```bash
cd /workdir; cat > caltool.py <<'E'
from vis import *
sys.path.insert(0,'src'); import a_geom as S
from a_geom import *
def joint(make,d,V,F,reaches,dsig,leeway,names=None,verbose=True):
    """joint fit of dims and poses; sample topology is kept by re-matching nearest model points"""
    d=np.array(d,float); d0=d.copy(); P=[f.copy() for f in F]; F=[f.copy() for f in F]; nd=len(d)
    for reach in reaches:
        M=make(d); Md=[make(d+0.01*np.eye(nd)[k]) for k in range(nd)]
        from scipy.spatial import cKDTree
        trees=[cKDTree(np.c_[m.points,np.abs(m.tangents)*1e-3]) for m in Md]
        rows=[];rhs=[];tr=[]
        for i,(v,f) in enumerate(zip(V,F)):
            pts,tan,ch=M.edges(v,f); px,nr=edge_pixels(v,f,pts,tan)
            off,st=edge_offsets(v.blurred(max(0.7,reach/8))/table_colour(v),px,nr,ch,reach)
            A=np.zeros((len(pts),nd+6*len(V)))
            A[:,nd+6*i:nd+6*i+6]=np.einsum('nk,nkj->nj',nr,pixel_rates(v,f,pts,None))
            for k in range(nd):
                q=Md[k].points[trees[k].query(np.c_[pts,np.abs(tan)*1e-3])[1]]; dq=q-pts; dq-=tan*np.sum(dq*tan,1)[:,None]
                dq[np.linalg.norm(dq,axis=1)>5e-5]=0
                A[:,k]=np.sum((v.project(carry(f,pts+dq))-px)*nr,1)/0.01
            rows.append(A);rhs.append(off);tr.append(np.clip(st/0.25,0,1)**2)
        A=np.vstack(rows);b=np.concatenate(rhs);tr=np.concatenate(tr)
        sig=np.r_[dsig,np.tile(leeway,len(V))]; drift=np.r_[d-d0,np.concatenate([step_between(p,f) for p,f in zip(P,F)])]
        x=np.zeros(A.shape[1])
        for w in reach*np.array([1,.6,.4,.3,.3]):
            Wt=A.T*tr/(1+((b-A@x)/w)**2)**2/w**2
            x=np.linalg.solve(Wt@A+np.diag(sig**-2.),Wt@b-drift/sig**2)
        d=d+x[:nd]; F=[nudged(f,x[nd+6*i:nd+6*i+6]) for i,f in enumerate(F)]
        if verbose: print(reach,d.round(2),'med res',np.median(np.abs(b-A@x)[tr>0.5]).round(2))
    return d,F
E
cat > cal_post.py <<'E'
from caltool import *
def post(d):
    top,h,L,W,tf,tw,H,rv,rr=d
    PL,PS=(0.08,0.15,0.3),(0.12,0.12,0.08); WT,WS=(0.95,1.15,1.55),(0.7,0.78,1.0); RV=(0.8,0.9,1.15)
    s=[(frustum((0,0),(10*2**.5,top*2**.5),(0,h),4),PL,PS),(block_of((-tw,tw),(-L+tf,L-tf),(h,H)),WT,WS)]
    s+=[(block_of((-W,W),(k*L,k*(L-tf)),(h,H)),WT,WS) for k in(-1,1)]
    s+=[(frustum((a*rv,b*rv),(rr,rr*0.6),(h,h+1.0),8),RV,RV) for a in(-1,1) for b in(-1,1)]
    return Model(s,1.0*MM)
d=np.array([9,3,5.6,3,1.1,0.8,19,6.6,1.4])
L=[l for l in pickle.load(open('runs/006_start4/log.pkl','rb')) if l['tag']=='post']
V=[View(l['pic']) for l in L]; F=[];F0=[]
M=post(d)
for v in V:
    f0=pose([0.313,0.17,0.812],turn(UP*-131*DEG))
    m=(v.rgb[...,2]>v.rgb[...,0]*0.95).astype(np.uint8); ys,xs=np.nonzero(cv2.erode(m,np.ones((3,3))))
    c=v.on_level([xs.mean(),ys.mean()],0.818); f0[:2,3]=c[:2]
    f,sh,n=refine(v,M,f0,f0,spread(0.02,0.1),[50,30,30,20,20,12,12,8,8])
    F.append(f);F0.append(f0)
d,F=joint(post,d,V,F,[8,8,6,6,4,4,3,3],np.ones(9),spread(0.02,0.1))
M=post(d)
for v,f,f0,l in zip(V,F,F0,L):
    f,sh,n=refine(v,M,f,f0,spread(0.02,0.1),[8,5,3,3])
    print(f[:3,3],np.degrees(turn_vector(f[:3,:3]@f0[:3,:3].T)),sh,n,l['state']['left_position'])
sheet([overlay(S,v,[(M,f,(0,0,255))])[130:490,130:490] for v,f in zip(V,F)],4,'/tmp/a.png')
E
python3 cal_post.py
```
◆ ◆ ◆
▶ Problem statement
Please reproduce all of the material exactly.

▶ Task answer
```bash
cd /workdir; cat > caltool.py <<'E'
from vis import *
sys.path.insert(0,'src'); import a_geom as S
from a_geom import *
def joint(make,d,V,F,reaches,dsig,leeway,names=None,verbose=True):
    """joint fit of dims and poses; sample topology is kept by re-matching nearest model points"""
    d=np.array(d,float); d0=d.copy(); P=[f.copy() for f in F]; F=[f.copy() for f in F]; nd=len(d)
    for reach in reaches:
        M=make(d); Md=[make(d+0.01*np.eye(nd)[k]) for k in range(nd)]
        from scipy.spatial import cKDTree
        trees=[cKDTree(np.c_[m.points,np.abs(m.tangents)*1e-3]) for m in Md]
        rows=[];rhs=[];tr=[]
        for i,(v,f) in enumerate(zip(V,F)):
            pts,tan,ch=M.edges(v,f); px,nr=edge_pixels(v,f,pts,tan)
            off,st=edge_offsets(v.blurred(max(0.7,reach/8))/table_colour(v),px,nr,ch,reach)
            A=np.zeros((len(pts),nd+6*len(V)))
            A[:,nd+6*i:nd+6*i+6]=np.einsum('nk,nkj->nj',nr,pixel_rates(v,f,pts,None))
            for k in range(nd):
                q=Md[k].points[trees[k].query(np.c_[pts,np.abs(tan)*1e-3])[1]]; dq=q-pts; dq-=tan*np.sum(dq*tan,1)[:,None]
                dq[np.linalg.norm(dq,axis=1)>5e-5]=0
                A[:,k]=np.sum((v.project(carry(f,pts+dq))-px)*nr,1)/0.01
            rows.append(A);rhs.append(off);tr.append(np.clip(st/0.25,0,1)**2)
        A=np.vstack(rows);b=np.concatenate(rhs);tr=np.concatenate(tr)
        sig=np.r_[dsig,np.tile(leeway,len(V))]; drift=np.r_[d-d0,np.concatenate([step_between(p,f) for p,f in zip(P,F)])]
        x=np.zeros(A.shape[1])
        for w in reach*np.array([1,.6,.4,.3,.3]):
            Wt=A.T*tr/(1+((b-A@x)/w)**2)**2/w**2
            x=np.linalg.solve(Wt@A+np.diag(sig**-2.),Wt@b-drift/sig**2)
        d=d+x[:nd]; F=[nudged(f,x[nd+6*i:nd+6*i+6]) for i,f in enumerate(F)]
        if verbose: print(reach,d.round(2),'med res',np.median(np.abs(b-A@x)[tr>0.5]).round(2))
    return d,F
E
cat > cal_post.py <<'E'
from caltool import *
def post(d):
    top,h,L,W,tf,tw,H,rv,rr=d
    PL,PS=(0.08,0.15,0.3),(0.12,0.12,0.08); WT,WS=(0.95,1.15,1.55),(0.7,0.78,1.0); RV=(0.8,0.9,1.15)
    s=[(frustum((0,0),(10*2**.5,top*2**.5),(0,h),4),PL,PS),(block_of((-tw,tw),(-L+tf,L-tf),(h,H)),WT,WS)]
    s+=[(block_of((-W,W),(k*L,k*(L-tf)),(h,H)),WT,WS) for k in(-1,1)]
    s+=[(frustum((a*rv,b*rv),(rr,rr*0.6),(h,h+1.0),8),RV,RV) for a in(-1,1) for b in(-1,1)]
    return Model(s,1.0*MM)
d=np.array([9,3,5.6,3,1.1,0.8,19,6.6,1.4])
L=[l for l in pickle.load(open('runs/006_start4/log.pkl','rb')) if l['tag']=='post']
V=[View(l['pic']) for l in L]; F=[];F0=[]
M=post(d)
for v in V:
    f0=pose([0.313,0.17,0.812],turn(UP*-131*DEG))
    m=(v.rgb[...,2]>v.rgb[...,0]*0.95).astype(np.uint8); ys,xs=np.nonzero(cv2.erode(m,np.ones((3,3))))
    c=v.on_level([xs.mean(),ys.mean()],0.818); f0[:2,3]=c[:2]
    f,sh,n=refine(v,M,f0,f0,spread(0.02,0.1),[50,30,30,20,20,12,12,8,8])
    F.append(f);F0.append(f0)
d,F=joint(post,d,V,F,[8,8,6,6,4,4,3,3],np.ones(9),spread(0.02,0.1))
M=post(d)
for v,f,f0,l in zip(V,F,F0,L):
    f,sh,n=refine(v,M,f,f0,spread(0.02,0.1),[8,5,3,3])
    print(f[:3,3],np.degrees(turn_vector(f[:3,:3]@f0[:3,:3].T)),sh,n,l['state']['left_position'])
sheet([overlay(S,v,[(M,f,(0,0,255))])[130:490,130:490] for v,f in zip(V,F)],4,'/tmp/a.png')
E
python3 cal_post.py
```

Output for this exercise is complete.